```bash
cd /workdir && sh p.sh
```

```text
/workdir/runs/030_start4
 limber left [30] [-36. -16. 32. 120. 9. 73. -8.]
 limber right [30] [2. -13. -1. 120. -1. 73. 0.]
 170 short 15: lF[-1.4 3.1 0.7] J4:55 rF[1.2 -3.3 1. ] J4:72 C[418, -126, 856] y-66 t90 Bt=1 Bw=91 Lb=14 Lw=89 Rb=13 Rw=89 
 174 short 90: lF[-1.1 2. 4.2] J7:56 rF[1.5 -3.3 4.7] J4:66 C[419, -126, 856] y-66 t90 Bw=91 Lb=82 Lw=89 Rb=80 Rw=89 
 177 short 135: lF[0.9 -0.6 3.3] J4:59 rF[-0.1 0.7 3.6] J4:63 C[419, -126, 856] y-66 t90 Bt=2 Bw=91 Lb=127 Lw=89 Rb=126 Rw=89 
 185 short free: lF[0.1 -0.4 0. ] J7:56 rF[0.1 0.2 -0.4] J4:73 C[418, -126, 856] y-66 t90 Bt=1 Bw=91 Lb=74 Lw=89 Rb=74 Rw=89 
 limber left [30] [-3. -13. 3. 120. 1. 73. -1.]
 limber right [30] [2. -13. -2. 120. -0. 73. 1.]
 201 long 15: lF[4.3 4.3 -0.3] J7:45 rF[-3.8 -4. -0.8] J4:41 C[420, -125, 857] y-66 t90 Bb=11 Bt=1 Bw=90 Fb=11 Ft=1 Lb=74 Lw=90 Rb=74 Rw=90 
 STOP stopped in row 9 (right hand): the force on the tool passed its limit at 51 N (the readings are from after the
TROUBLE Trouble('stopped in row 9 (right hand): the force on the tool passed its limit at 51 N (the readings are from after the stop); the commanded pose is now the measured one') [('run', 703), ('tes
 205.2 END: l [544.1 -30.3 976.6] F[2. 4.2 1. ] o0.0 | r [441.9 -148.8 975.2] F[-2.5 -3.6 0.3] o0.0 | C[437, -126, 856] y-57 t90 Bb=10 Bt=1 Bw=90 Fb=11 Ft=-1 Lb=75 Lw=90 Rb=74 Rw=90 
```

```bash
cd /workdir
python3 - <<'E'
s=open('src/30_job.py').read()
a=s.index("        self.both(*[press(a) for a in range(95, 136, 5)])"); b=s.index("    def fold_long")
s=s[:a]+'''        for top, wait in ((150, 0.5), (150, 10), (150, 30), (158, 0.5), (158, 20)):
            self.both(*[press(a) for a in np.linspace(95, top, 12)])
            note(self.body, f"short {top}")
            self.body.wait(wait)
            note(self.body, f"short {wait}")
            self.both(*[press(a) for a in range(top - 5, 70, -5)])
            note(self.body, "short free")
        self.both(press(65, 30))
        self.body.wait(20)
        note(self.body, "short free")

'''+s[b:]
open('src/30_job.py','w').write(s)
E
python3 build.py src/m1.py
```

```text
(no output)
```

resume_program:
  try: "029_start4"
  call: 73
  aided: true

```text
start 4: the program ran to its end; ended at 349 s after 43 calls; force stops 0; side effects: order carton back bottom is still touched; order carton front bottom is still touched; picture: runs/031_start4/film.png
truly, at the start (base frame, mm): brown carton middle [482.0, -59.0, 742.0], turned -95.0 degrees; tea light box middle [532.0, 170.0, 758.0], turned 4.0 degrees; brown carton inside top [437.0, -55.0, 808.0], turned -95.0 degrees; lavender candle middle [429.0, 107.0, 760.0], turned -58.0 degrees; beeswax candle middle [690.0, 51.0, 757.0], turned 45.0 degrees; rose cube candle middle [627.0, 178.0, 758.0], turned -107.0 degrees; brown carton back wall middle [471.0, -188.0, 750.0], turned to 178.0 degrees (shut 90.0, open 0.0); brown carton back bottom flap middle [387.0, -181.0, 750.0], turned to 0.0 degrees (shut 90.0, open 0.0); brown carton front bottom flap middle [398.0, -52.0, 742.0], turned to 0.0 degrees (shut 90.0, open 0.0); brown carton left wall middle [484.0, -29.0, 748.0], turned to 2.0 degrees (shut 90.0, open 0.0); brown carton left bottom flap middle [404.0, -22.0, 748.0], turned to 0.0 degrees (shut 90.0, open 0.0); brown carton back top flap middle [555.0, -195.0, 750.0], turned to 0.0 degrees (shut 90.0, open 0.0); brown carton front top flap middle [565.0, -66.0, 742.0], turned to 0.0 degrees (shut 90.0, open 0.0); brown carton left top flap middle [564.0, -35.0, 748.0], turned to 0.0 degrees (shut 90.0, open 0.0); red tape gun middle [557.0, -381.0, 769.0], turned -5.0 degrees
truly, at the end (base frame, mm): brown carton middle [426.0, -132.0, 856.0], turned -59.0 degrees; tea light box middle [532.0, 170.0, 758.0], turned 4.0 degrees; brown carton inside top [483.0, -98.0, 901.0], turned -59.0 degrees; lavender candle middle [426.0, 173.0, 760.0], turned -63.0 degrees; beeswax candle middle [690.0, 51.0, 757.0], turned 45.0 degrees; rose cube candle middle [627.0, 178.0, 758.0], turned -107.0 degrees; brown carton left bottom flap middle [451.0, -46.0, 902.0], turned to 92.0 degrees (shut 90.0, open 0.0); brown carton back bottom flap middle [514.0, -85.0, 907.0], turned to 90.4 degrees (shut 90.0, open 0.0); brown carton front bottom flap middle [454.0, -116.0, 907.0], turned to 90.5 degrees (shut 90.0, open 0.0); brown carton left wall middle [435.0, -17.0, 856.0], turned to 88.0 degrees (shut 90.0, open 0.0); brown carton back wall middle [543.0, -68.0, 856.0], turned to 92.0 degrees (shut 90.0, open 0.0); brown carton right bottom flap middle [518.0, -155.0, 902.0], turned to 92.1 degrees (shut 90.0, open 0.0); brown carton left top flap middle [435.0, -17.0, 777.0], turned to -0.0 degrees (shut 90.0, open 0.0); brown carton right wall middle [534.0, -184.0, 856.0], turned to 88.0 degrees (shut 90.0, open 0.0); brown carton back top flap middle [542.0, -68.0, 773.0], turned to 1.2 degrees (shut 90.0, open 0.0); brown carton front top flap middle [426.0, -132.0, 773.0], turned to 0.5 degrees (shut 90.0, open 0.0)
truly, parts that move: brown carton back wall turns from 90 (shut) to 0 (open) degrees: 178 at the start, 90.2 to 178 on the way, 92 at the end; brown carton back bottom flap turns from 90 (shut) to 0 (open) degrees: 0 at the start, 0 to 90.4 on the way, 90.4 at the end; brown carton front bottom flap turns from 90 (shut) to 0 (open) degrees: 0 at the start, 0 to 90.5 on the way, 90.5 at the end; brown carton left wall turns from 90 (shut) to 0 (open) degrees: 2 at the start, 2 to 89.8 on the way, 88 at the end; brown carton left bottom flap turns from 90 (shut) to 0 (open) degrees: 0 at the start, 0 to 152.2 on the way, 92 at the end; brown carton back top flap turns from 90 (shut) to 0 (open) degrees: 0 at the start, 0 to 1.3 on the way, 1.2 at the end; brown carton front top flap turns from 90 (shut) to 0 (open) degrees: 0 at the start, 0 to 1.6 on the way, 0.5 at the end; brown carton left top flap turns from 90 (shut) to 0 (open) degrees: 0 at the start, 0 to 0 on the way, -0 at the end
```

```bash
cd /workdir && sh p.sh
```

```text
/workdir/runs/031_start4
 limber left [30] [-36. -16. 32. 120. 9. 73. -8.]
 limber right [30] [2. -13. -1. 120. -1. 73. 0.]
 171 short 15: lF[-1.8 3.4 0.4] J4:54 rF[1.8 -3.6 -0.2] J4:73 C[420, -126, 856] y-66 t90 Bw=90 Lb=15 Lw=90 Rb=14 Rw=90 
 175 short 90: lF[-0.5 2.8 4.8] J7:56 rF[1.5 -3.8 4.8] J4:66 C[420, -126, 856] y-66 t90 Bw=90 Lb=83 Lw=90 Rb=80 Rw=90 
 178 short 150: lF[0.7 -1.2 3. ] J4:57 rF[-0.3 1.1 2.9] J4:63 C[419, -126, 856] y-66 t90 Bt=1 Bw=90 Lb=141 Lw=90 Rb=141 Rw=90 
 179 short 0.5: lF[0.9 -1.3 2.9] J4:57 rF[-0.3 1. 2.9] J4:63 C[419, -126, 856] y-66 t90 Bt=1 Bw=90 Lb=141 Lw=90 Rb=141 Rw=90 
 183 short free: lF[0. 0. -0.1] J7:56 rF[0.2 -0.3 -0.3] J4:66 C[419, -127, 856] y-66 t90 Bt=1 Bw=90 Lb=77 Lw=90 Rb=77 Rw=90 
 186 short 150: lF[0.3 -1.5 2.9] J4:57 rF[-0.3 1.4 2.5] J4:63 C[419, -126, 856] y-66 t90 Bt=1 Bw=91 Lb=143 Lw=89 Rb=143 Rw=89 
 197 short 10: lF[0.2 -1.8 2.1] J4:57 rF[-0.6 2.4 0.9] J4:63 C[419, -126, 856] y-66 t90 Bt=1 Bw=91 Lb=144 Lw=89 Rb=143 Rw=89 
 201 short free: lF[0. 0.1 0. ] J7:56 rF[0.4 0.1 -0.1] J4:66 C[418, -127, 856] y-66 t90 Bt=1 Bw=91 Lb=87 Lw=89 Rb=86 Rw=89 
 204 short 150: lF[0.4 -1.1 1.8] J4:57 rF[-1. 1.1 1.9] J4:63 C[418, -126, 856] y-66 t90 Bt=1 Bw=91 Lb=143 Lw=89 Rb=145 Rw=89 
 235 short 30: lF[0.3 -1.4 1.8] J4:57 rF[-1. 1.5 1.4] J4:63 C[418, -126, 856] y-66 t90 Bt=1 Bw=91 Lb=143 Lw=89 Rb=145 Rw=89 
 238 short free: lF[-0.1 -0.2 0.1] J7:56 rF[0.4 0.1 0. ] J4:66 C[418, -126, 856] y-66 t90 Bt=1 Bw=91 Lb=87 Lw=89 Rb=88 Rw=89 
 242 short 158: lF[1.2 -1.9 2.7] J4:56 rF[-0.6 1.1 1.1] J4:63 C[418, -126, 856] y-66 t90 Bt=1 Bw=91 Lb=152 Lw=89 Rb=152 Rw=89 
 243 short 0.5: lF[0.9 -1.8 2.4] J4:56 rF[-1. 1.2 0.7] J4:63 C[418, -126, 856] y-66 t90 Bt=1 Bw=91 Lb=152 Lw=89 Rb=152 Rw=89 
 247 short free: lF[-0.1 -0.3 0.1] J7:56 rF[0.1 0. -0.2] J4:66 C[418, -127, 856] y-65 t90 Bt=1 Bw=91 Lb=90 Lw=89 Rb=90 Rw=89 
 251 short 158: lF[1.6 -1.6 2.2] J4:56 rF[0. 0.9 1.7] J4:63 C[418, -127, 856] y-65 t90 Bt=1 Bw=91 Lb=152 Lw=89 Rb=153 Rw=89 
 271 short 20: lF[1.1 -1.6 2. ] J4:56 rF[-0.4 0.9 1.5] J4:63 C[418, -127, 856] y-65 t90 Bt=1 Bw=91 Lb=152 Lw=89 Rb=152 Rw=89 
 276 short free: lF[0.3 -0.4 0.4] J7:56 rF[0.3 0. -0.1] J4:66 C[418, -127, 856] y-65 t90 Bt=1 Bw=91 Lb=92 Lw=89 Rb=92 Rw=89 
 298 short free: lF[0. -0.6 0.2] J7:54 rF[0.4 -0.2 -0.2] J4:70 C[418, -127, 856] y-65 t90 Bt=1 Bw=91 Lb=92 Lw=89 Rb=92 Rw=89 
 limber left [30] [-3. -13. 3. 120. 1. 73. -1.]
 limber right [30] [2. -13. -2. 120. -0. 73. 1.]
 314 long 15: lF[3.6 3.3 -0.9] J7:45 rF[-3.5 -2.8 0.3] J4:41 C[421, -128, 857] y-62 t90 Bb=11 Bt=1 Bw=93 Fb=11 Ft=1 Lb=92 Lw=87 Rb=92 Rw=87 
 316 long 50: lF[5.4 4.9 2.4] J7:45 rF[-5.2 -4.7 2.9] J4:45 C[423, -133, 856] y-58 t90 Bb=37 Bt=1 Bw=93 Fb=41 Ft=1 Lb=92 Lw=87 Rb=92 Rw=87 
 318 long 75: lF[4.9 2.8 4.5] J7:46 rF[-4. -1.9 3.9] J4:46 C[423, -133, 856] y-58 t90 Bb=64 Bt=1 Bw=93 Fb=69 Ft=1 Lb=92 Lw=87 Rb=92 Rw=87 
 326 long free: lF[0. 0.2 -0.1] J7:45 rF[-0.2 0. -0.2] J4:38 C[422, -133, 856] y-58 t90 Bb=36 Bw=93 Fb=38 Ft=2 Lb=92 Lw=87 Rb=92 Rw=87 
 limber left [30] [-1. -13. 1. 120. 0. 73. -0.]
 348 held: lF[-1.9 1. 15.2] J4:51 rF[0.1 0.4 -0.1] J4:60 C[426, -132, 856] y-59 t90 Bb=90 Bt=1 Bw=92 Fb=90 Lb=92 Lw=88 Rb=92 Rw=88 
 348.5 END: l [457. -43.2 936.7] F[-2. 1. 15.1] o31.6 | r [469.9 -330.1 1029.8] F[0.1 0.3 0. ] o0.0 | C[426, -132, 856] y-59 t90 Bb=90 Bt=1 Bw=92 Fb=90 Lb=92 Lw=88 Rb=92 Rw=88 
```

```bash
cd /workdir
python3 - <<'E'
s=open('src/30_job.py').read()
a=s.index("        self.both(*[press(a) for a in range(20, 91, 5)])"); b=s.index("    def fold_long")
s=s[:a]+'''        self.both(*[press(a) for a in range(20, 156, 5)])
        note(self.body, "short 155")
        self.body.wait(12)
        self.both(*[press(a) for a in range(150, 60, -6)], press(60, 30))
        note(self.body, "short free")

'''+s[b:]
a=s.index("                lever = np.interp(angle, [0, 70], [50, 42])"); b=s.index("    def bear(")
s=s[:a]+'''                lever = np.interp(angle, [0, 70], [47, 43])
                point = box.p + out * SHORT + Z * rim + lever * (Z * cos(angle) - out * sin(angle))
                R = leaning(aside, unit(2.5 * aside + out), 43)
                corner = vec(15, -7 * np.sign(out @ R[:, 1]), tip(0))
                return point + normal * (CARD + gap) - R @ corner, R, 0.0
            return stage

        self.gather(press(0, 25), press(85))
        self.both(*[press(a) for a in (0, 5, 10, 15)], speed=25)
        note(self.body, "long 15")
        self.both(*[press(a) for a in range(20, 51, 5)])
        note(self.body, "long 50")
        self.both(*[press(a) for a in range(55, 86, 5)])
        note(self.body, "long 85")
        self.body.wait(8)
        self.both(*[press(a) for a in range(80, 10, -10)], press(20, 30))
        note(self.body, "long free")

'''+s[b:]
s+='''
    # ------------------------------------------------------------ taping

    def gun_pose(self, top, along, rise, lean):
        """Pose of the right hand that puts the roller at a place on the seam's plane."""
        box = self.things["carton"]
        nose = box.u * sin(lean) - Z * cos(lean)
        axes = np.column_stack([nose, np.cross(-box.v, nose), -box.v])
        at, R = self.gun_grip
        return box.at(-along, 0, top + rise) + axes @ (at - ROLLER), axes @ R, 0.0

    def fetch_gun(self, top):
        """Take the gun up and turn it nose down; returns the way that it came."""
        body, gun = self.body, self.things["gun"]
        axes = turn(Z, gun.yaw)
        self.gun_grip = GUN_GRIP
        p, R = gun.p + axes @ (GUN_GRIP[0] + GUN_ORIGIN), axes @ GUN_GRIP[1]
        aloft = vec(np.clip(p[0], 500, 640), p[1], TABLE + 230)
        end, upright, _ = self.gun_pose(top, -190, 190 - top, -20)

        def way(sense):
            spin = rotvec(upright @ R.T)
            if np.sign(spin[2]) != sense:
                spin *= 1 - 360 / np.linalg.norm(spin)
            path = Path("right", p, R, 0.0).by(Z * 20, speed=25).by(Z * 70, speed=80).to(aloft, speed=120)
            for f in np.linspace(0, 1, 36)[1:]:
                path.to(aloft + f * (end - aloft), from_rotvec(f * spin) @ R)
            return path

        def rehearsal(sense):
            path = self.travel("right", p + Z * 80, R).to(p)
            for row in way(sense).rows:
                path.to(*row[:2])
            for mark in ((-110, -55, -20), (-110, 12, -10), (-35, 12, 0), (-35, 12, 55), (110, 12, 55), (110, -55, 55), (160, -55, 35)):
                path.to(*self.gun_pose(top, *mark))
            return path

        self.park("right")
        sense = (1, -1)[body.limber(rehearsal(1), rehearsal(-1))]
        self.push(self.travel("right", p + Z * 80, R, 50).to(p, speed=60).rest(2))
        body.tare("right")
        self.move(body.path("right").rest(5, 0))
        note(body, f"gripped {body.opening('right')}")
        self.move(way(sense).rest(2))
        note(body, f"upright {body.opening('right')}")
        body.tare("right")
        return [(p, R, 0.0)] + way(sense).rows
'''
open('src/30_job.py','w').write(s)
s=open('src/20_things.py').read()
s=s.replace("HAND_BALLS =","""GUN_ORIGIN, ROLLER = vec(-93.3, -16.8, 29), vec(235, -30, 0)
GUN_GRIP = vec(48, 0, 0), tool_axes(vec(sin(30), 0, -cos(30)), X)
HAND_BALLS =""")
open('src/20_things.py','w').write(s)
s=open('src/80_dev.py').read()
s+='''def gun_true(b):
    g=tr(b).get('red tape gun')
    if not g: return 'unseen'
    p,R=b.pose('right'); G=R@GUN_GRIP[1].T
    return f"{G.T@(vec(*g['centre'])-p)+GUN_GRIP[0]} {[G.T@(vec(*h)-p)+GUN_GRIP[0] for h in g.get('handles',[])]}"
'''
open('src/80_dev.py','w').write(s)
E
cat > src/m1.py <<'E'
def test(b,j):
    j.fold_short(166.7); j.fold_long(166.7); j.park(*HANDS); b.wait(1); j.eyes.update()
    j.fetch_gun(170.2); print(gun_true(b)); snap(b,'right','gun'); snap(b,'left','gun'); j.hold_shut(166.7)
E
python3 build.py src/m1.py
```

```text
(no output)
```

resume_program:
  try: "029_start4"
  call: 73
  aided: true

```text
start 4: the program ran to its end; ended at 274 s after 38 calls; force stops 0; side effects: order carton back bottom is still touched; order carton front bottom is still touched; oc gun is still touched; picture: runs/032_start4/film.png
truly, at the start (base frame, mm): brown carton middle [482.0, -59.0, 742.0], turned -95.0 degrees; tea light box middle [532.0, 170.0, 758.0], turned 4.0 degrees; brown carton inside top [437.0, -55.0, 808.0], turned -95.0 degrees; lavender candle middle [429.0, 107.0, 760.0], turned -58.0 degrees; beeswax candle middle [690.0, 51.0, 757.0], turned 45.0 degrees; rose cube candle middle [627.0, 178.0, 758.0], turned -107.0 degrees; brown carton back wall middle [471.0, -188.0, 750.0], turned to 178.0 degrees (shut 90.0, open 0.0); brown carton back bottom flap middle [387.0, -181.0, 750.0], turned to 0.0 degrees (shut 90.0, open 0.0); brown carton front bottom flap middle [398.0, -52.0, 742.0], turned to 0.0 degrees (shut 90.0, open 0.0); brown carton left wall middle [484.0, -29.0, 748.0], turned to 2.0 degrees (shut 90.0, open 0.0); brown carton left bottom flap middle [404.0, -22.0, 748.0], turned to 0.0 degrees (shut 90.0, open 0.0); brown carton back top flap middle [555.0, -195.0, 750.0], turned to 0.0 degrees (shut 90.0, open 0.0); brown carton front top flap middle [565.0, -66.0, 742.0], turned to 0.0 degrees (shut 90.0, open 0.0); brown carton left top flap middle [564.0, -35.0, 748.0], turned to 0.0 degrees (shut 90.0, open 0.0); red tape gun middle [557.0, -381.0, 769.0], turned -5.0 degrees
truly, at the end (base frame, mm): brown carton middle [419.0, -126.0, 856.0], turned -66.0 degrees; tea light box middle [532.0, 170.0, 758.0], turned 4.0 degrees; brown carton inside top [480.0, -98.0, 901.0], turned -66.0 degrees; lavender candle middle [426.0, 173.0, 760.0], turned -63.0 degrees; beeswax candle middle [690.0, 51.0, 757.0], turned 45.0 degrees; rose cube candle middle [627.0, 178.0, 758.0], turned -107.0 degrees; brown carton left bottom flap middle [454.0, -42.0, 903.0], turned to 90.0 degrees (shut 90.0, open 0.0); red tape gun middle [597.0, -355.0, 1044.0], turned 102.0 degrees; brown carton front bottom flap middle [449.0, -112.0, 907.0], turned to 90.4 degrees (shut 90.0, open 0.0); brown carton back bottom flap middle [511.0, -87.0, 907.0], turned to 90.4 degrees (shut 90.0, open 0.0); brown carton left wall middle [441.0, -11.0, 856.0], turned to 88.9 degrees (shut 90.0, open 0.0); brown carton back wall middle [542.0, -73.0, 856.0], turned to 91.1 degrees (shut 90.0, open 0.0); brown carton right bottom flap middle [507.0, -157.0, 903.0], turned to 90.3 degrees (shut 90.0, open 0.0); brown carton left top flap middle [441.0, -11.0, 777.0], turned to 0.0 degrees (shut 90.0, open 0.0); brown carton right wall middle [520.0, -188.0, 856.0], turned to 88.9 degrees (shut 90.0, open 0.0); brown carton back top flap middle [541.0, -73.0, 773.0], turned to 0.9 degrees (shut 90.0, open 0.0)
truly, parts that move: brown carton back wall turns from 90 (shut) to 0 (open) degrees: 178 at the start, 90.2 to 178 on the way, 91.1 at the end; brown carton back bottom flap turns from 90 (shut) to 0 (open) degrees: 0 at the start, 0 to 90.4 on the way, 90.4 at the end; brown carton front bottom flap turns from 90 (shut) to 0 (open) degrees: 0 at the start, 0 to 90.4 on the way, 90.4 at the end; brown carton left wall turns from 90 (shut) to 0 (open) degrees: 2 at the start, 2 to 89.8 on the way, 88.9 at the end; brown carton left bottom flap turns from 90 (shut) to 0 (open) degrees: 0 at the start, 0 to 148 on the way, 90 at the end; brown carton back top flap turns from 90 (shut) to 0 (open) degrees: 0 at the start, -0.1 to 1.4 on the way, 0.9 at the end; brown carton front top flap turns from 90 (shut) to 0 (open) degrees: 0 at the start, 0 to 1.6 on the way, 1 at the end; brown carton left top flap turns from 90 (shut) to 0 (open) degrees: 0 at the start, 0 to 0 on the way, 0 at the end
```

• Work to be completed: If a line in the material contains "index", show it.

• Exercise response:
a=s.index("        self.both(*[press(a) for a in range(95, 136, 5)])"); b=s.index("    def fold_long")
a=s.index("        self.both(*[press(a) for a in range(20, 91, 5)])"); b=s.index("    def fold_long")
a=s.index("                lever = np.interp(angle, [0, 70], [50, 42])"); b=s.index("    def bear(")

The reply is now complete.